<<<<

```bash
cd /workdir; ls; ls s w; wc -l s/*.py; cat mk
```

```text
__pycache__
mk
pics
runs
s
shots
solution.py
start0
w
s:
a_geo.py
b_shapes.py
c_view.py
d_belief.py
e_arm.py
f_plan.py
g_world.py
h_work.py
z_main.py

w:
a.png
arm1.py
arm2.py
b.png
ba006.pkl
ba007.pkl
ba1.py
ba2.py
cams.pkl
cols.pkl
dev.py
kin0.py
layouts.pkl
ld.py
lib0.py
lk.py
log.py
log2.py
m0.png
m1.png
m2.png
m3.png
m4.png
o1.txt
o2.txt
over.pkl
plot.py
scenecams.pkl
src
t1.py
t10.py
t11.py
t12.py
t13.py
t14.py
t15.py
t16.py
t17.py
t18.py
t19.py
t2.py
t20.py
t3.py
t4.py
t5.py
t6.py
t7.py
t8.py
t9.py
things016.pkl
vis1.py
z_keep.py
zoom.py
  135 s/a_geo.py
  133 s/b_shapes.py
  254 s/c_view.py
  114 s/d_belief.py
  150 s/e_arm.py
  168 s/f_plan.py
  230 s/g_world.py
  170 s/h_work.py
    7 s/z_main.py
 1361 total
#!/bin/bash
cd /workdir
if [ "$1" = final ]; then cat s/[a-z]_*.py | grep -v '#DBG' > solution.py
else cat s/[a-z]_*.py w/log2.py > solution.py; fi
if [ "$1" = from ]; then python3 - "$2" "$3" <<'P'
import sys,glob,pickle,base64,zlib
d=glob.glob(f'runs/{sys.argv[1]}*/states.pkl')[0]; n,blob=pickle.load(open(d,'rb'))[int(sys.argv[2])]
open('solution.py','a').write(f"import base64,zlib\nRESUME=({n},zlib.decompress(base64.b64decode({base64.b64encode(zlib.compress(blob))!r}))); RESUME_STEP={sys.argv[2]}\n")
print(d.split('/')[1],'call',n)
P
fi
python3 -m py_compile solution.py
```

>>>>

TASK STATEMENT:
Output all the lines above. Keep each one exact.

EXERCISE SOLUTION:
```bash
cd /workdir; ls; ls s w; wc -l s/*.py; cat mk
```

```text
__pycache__
mk
pics
runs
s
shots
solution.py
start0
w
s:
a_geo.py
b_shapes.py
c_view.py
d_belief.py
e_arm.py
f_plan.py
g_world.py
h_work.py
z_main.py

w:
a.png
arm1.py
arm2.py
b.png
ba006.pkl
ba007.pkl
ba1.py
ba2.py
cams.pkl
cols.pkl
dev.py
kin0.py
layouts.pkl
ld.py
lib0.py
lk.py
log.py
log2.py
m0.png
m1.png
m2.png
m3.png
m4.png
o1.txt
o2.txt
over.pkl
plot.py
scenecams.pkl
src
t1.py
t10.py
t11.py
t12.py
t13.py
t14.py
t15.py
t16.py
t17.py
t18.py
t19.py
t2.py
t20.py
t3.py
t4.py
t5.py
t6.py
t7.py
t8.py
t9.py
things016.pkl
vis1.py
z_keep.py
zoom.py
  135 s/a_geo.py
  133 s/b_shapes.py
  254 s/c_view.py
  114 s/d_belief.py
  150 s/e_arm.py
  168 s/f_plan.py
  230 s/g_world.py
  170 s/h_work.py
    7 s/z_main.py
 1361 total
#!/bin/bash
cd /workdir
if [ "$1" = final ]; then cat s/[a-z]_*.py | grep -v '#DBG' > solution.py
else cat s/[a-z]_*.py w/log2.py > solution.py; fi
if [ "$1" = from ]; then python3 - "$2" "$3" <<'P'
import sys,glob,pickle,base64,zlib
d=glob.glob(f'runs/{sys.argv[1]}*/states.pkl')[0]; n,blob=pickle.load(open(d,'rb'))[int(sys.argv[2])]
open('solution.py','a').write(f"import base64,zlib\nRESUME=({n},zlib.decompress(base64.b64decode({base64.b64encode(zlib.compress(blob))!r}))); RESUME_STEP={sys.argv[2]}\n")
print(d.split('/')[1],'call',n)
P
fi
python3 -m py_compile solution.py
```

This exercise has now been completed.